Overseas travel was still the prerogative of adventurers and a well-heeled minority.
All that changed in 1948 when a post-war ban on foreign holidays was lifted and the package tour was born.
One of the earliest exponents was Vladimir Raitz, a 27-year-old Russian émigré working for Reuters, whose holiday in Corsica in 1949 laid the foundation of what was to become one of the UK’s premier operators – Horizon Holidays.
He writes: “Back in London, the idea of supplying clients to my friends in Corsica was increasingly appealing. It would be straightforward and uncomplicated, a sideline to my day job at Reuters.
“What could be simpler? Charter a plane, put a couple of ads in the papers, and the public would come rolling in.”

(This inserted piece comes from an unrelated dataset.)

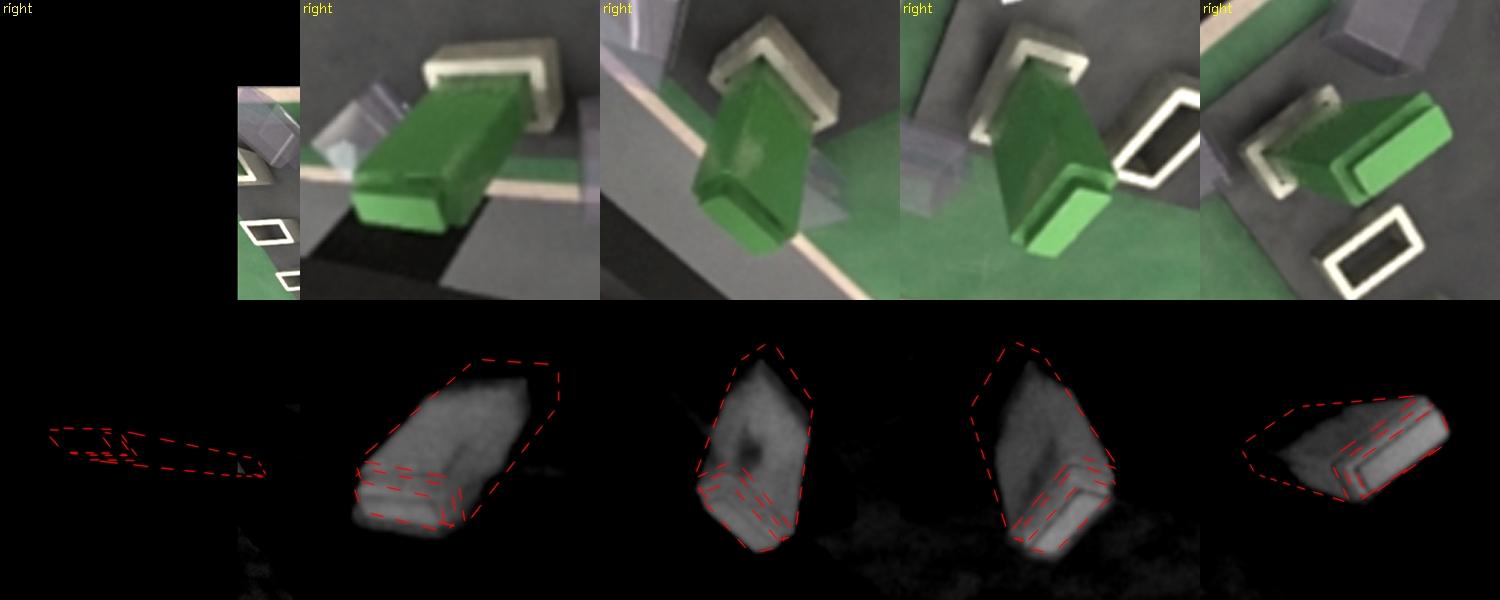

It sounds absurdly easy, but against a British European Airways’ monopoly on short-haul flights from the UK, it proved something of a challenge.
Raitz recounts the rise and fall of one of Britain’s most admired travel companies – Horizon Holidays – whose hallmark was quality.
Asked once to rank the major tour companies on seven different counts, from the company with the fewest complaints to the one agents would choose for their own holiday, the trade put Horizon as the first choice in all seven categories. In 1970 the company had its most profitable year.
However, by 1974 the world oil crisis, three-day week, cut-throat competition among the major operators and bonding demands on the part of the Civil Aviation Authority had all taken their toll.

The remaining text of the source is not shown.